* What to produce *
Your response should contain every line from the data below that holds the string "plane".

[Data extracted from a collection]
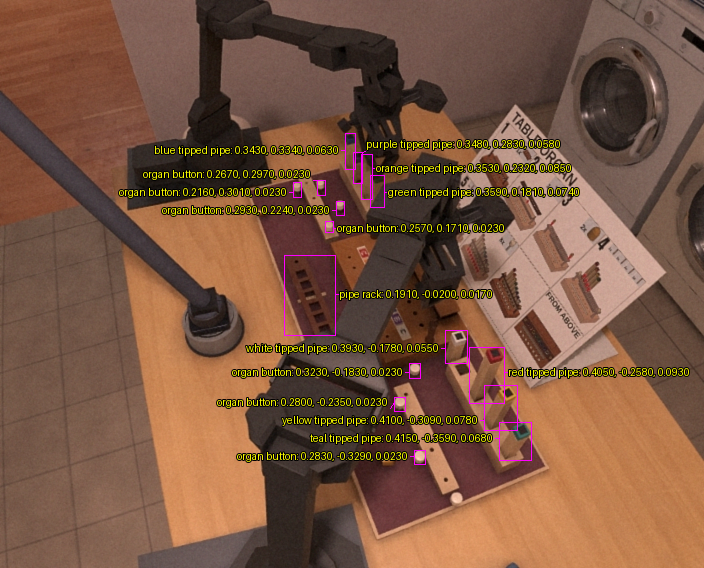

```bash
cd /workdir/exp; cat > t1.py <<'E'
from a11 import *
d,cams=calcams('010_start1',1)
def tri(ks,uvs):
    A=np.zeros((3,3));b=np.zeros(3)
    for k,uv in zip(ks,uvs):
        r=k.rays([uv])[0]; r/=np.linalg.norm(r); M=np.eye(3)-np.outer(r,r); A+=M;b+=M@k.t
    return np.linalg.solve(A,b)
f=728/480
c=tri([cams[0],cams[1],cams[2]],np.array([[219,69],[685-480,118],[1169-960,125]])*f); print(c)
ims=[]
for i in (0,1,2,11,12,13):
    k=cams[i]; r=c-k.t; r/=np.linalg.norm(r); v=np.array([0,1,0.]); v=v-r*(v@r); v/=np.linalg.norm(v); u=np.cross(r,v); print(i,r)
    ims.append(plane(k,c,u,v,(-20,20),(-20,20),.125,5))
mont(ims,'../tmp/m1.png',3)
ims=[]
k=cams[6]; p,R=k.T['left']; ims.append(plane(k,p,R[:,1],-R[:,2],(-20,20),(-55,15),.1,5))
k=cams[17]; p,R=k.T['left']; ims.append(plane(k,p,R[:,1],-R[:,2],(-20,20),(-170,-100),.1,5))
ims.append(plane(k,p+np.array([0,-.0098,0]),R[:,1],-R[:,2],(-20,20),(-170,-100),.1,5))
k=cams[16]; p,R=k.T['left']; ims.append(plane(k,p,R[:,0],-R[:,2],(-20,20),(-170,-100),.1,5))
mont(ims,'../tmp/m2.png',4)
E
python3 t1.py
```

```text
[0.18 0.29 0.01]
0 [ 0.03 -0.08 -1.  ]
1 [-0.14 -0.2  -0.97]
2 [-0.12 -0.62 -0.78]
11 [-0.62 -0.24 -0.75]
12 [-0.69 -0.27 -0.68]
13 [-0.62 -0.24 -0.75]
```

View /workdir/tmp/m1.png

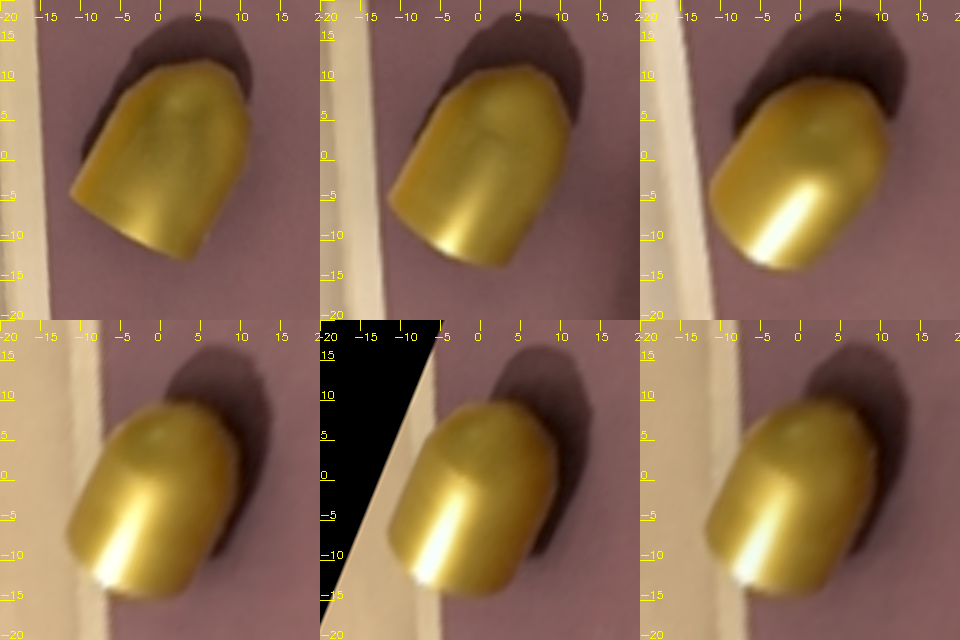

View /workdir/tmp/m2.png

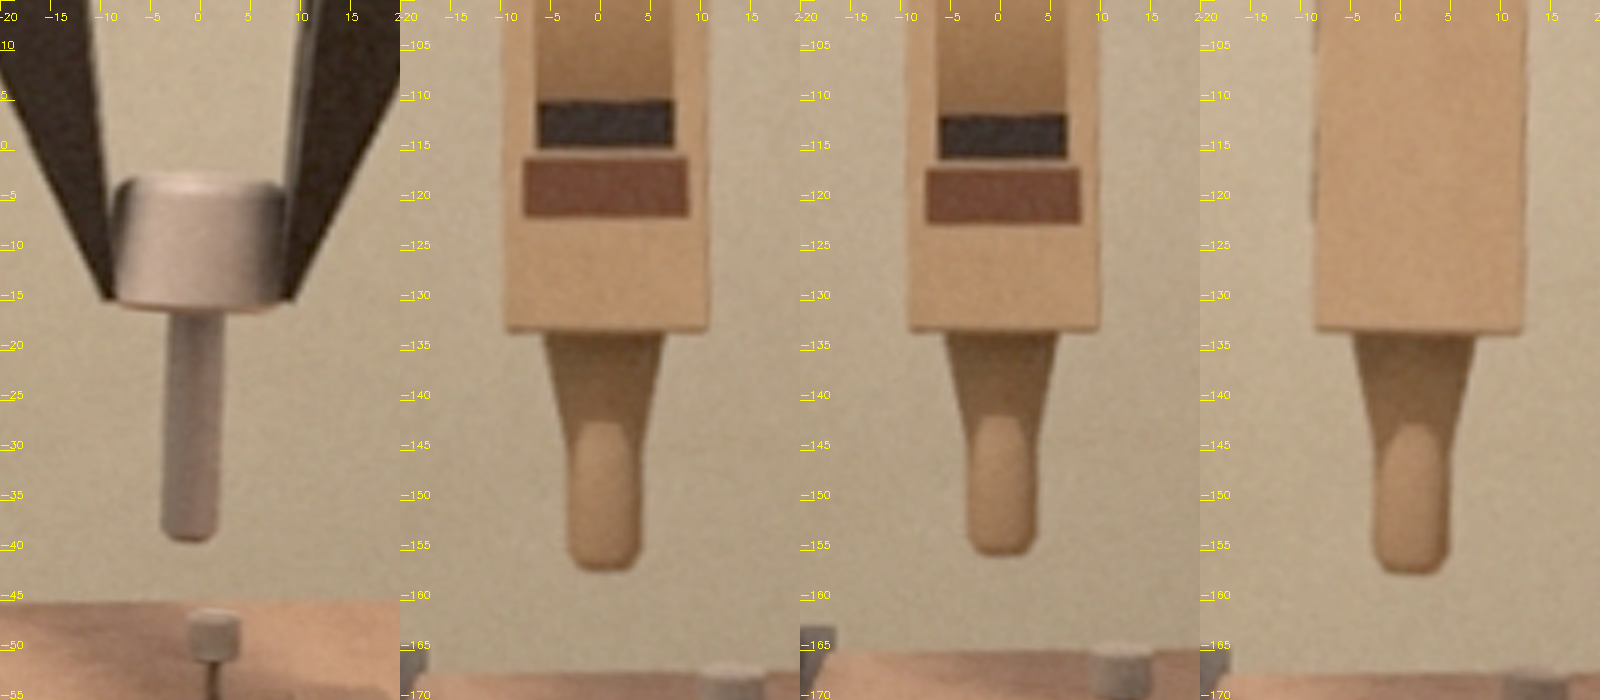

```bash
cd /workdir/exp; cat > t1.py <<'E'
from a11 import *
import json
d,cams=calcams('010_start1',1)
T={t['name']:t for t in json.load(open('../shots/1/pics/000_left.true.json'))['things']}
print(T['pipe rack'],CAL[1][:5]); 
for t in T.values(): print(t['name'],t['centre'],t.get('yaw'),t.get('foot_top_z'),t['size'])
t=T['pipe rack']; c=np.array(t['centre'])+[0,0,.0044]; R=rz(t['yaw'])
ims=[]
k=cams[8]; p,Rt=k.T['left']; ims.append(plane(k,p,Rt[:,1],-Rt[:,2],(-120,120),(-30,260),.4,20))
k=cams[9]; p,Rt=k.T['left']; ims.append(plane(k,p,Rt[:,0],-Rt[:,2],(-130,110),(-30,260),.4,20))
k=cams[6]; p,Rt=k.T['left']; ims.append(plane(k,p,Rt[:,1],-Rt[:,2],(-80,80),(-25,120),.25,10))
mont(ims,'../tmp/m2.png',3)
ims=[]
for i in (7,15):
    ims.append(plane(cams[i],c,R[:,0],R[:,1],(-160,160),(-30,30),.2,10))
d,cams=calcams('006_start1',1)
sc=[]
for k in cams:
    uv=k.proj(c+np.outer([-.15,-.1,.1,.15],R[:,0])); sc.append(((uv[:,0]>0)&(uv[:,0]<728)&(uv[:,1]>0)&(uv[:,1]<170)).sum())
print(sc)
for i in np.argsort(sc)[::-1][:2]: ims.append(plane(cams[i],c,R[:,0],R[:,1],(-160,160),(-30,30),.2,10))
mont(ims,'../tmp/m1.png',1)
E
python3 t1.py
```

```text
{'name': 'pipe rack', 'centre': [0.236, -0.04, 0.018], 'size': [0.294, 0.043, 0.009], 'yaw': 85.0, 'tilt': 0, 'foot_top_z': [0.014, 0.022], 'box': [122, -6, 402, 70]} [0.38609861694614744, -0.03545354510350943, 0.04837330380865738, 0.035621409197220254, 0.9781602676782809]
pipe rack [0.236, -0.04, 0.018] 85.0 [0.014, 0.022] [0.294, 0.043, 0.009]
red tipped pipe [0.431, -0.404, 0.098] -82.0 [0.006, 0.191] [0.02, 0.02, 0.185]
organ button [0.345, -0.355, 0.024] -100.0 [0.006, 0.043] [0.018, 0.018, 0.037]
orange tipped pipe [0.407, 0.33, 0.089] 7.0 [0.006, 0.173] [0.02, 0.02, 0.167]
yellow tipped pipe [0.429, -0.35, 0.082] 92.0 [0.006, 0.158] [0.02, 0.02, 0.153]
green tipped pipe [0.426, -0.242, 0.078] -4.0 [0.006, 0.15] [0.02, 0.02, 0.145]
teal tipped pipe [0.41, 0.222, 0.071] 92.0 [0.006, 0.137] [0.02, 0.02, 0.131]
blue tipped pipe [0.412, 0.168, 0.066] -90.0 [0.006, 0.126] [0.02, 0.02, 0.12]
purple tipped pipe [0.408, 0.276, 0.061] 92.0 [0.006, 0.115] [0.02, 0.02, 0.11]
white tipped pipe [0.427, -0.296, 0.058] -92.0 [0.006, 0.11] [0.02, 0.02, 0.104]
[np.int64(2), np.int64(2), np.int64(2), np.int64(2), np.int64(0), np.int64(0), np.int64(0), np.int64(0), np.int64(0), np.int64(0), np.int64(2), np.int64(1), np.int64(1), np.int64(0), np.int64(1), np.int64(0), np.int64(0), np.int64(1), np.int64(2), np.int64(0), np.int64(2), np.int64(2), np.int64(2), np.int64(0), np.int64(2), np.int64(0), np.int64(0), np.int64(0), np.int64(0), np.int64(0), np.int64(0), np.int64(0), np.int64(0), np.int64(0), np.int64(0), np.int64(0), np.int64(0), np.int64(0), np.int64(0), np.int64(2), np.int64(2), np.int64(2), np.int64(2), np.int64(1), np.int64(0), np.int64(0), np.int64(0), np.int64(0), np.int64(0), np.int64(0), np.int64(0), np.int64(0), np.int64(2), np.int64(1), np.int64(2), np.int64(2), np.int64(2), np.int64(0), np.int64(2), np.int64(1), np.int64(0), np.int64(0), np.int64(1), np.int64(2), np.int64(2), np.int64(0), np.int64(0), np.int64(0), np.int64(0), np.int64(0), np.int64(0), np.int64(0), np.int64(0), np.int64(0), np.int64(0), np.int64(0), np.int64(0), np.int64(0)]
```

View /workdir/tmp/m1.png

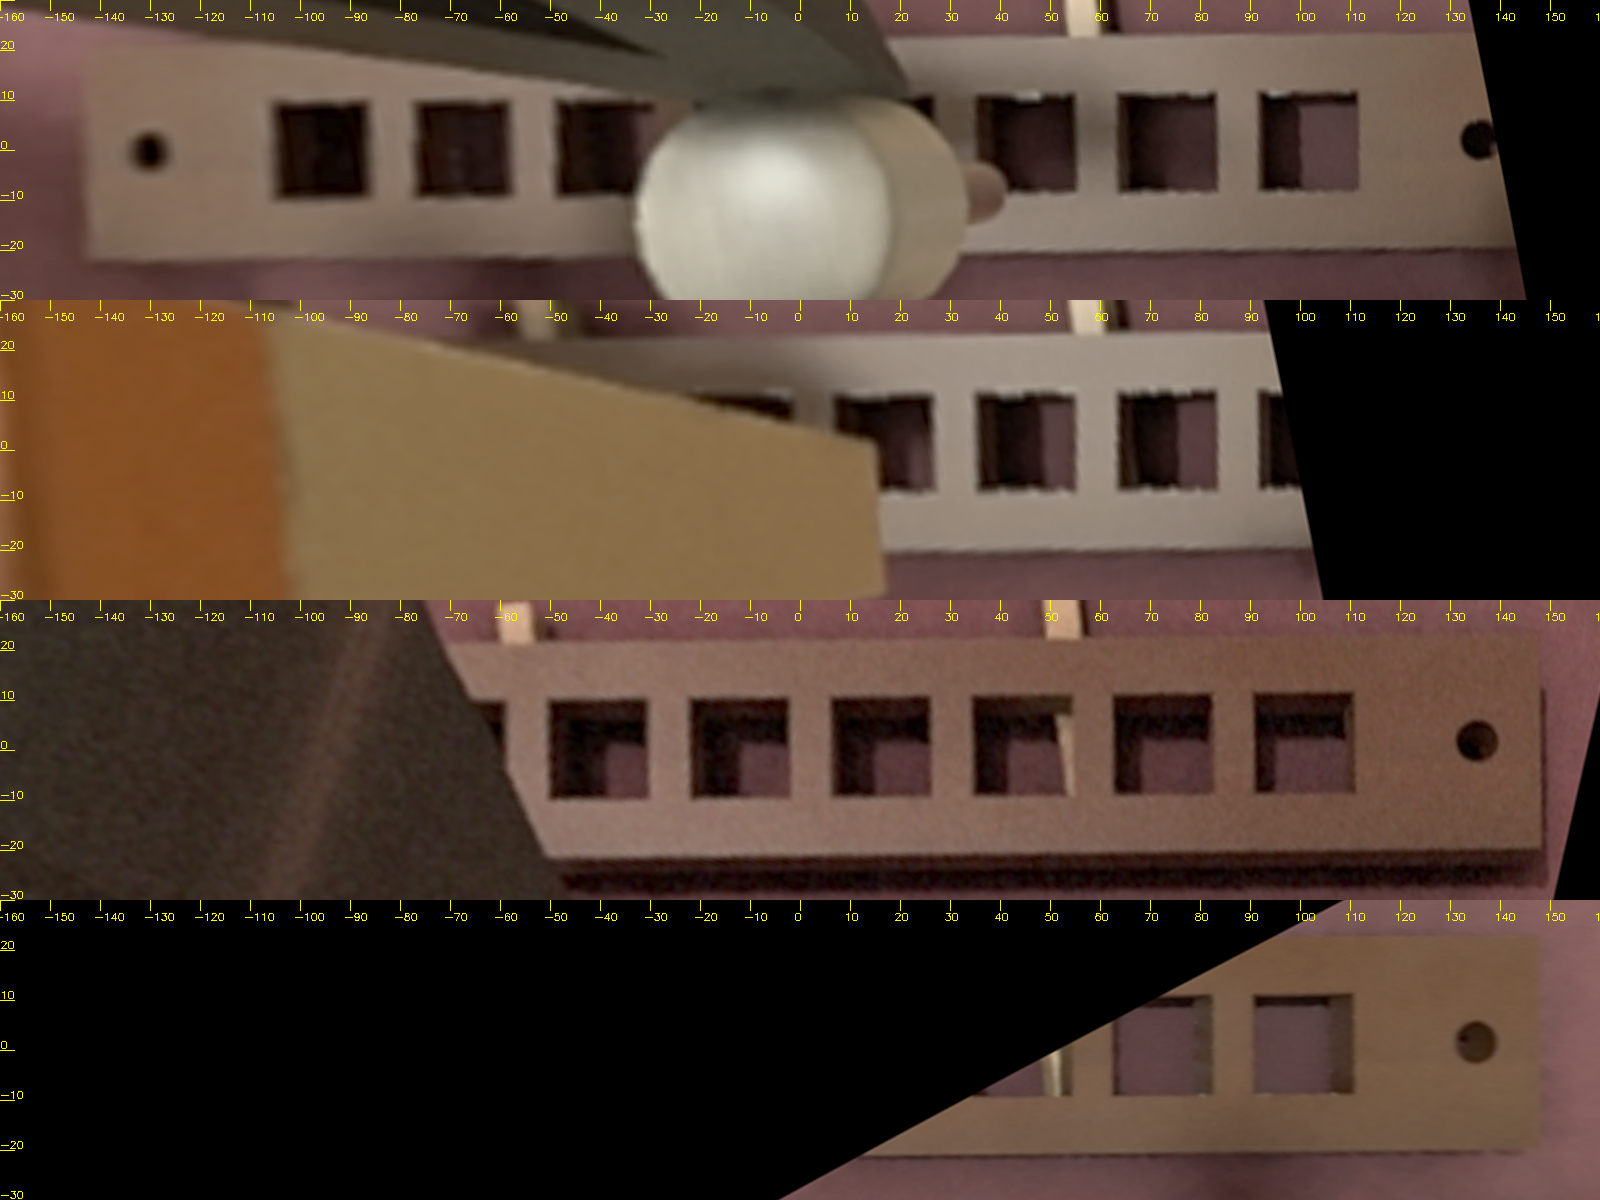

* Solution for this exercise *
    ims.append(plane(k,c,u,v,(-20,20),(-20,20),.125,5))
k=cams[6]; p,R=k.T['left']; ims.append(plane(k,p,R[:,1],-R[:,2],(-20,20),(-55,15),.1,5))
k=cams[17]; p,R=k.T['left']; ims.append(plane(k,p,R[:,1],-R[:,2],(-20,20),(-170,-100),.1,5))
ims.append(plane(k,p+np.array([0,-.0098,0]),R[:,1],-R[:,2],(-20,20),(-170,-100),.1,5))
k=cams[16]; p,R=k.T['left']; ims.append(plane(k,p,R[:,0],-R[:,2],(-20,20),(-170,-100),.1,5))
k=cams[8]; p,Rt=k.T['left']; ims.append(plane(k,p,Rt[:,1],-Rt[:,2],(-120,120),(-30,260),.4,20))
k=cams[9]; p,Rt=k.T['left']; ims.append(plane(k,p,Rt[:,0],-Rt[:,2],(-130,110),(-30,260),.4,20))
k=cams[6]; p,Rt=k.T['left']; ims.append(plane(k,p,Rt[:,1],-Rt[:,2],(-80,80),(-25,120),.25,10))
    ims.append(plane(cams[i],c,R[:,0],R[:,1],(-160,160),(-30,30),.2,10))
for i in np.argsort(sc)[::-1][:2]: ims.append(plane(cams[i],c,R[:,0],R[:,1],(-160,160),(-30,30),.2,10))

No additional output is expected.